The bibliography and the author’s visit to seventy or more libraries is impressive. A bit of humour would not have come amiss, in this extremely cogent, neatly woven and detail-rich account of the Bombay High Court.
Abhinav Chandrachud refers to Gillian Buckee’s 1972 thesis paper ‘An Examination of the Development and Structure of the Legal Profession at Allahabad 1866–1935’. Although her focus is the Allahabad High Court, she has looked at the coloniser’s general reasons for setting up a higher judiciary for India. The Montagu Chemsford Reforms of 1917 had the declared object of raising the standard of Indian lawyers, as a move towards self-government. In other words, politicisation was inherent in legal education itself.
So many important leaders of India’s freedom movement were lawyers—Jinnah, the Nehru father and son, Patel and Gandhi himself. Chandrachud does mention that Chief Justice Beaumont was furious when Motilal Setalvad quit as Advocate General to join the Quit India movement. Whether there was a more organic connection between the practice of law and nationalist consciousness, or at least whether political discourse led to liberal values in the judiciary is a point that will intrigue the reader.

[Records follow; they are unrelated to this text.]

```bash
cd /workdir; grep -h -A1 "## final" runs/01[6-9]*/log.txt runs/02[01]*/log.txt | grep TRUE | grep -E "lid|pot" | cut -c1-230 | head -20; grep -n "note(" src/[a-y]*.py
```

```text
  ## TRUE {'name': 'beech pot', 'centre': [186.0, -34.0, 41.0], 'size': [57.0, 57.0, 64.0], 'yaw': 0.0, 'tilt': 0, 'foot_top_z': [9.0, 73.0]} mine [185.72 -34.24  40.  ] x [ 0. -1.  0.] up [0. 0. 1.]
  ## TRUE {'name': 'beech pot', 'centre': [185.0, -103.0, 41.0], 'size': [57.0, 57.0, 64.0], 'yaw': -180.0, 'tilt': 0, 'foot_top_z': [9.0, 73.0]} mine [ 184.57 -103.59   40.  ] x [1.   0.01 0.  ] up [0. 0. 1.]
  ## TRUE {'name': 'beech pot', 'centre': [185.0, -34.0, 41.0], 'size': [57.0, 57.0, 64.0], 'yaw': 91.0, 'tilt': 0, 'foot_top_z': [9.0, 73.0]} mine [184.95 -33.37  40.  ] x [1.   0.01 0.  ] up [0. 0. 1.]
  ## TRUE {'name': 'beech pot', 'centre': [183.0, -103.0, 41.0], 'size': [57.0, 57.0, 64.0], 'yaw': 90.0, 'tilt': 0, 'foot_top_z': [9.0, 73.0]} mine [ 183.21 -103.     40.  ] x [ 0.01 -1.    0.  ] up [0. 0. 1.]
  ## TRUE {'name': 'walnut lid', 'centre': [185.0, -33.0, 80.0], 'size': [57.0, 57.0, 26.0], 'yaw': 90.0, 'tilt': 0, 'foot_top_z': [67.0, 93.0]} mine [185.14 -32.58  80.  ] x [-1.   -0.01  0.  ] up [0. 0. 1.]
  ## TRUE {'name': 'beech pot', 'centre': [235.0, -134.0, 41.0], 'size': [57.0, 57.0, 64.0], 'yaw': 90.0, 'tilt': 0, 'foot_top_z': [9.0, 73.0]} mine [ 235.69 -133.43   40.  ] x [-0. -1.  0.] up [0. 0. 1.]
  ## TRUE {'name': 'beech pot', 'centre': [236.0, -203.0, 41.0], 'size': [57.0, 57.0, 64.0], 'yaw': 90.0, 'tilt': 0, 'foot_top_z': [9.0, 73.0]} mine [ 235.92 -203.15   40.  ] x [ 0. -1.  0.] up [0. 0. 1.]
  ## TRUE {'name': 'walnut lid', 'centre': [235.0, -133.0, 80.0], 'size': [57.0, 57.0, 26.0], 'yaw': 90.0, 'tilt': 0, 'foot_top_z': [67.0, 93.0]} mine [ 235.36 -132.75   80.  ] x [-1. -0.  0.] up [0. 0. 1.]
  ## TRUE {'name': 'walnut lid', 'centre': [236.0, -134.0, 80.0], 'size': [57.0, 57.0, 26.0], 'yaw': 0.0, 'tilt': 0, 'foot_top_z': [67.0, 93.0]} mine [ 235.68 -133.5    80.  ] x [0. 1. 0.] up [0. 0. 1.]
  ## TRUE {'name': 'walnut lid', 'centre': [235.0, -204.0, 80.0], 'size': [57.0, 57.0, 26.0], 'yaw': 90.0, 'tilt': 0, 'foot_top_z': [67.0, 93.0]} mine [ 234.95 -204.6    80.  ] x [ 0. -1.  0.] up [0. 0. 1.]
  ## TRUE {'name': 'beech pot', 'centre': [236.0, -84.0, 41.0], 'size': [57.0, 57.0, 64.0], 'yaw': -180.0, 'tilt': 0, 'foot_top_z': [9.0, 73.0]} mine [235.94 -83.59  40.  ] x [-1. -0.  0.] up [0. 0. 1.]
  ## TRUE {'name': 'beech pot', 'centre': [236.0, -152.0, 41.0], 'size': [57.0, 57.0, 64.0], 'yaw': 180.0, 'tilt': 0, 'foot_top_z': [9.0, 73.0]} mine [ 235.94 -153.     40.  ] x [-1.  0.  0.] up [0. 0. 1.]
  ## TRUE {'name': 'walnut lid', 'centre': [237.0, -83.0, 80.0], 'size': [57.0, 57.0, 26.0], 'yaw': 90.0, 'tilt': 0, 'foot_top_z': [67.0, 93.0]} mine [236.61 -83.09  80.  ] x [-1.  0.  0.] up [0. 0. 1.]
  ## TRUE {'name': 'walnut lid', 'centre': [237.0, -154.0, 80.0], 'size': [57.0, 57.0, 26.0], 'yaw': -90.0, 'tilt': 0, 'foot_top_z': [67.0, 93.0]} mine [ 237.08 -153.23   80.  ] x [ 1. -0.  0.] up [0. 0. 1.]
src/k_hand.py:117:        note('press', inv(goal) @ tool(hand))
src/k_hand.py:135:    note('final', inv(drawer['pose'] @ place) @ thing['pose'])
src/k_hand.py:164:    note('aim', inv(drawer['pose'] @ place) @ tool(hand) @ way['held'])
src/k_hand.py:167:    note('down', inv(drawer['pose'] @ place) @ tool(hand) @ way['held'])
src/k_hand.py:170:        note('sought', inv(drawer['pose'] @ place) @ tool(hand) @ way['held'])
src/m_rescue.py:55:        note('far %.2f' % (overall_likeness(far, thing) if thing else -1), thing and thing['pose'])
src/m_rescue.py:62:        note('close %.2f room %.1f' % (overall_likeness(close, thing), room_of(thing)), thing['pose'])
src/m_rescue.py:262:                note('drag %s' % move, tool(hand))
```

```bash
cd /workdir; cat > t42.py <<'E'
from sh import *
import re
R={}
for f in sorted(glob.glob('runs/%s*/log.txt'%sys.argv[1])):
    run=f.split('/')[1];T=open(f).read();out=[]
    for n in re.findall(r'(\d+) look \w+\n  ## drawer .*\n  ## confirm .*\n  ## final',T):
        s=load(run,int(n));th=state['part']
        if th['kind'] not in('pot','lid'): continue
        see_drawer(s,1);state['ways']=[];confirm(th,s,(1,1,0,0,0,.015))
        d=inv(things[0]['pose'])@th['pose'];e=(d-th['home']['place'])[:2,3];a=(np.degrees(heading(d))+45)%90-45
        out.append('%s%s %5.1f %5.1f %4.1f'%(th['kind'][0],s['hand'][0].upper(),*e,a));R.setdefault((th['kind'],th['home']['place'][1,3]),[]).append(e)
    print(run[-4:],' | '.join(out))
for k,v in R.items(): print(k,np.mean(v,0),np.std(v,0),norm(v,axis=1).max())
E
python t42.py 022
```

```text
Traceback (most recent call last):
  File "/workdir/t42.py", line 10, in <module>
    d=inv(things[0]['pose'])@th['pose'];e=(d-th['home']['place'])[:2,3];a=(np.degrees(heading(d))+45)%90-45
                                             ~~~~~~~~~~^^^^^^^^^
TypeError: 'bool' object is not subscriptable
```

Having mentioned liberal values, I shall end with a lovely quote included in the book, from C.J. Beaumont written in 1940 to the Prime Minister of Bombay B.G. Kher on prohibition. It speaks to so many concerns, present and past:
I have seen so much, during my life, of the evils of drink that I am whole-heartedly in favour of curtailing its consumption. But I am also a great believer in the virtues of liberty. To my mind, the proper way to tackle the drink question is to reduce the opportunities of obtaining alcohol and to provide counter attractions. If the Toddy booth and the Public House are to be abolished, it is necessary to provide something more attractive for the working man in his leisure time. You can’t make people moral by an Act of Parliament and if you can, it is a morality not worth having. To induce people not to elect to drink is surely so much better and more worthwhile than crudely using the power of the Government to force them to refrain from doing what they want to do. I am really telling you that non-violent methods are better than violent! Violence is none the less violence because sanctioned by law’.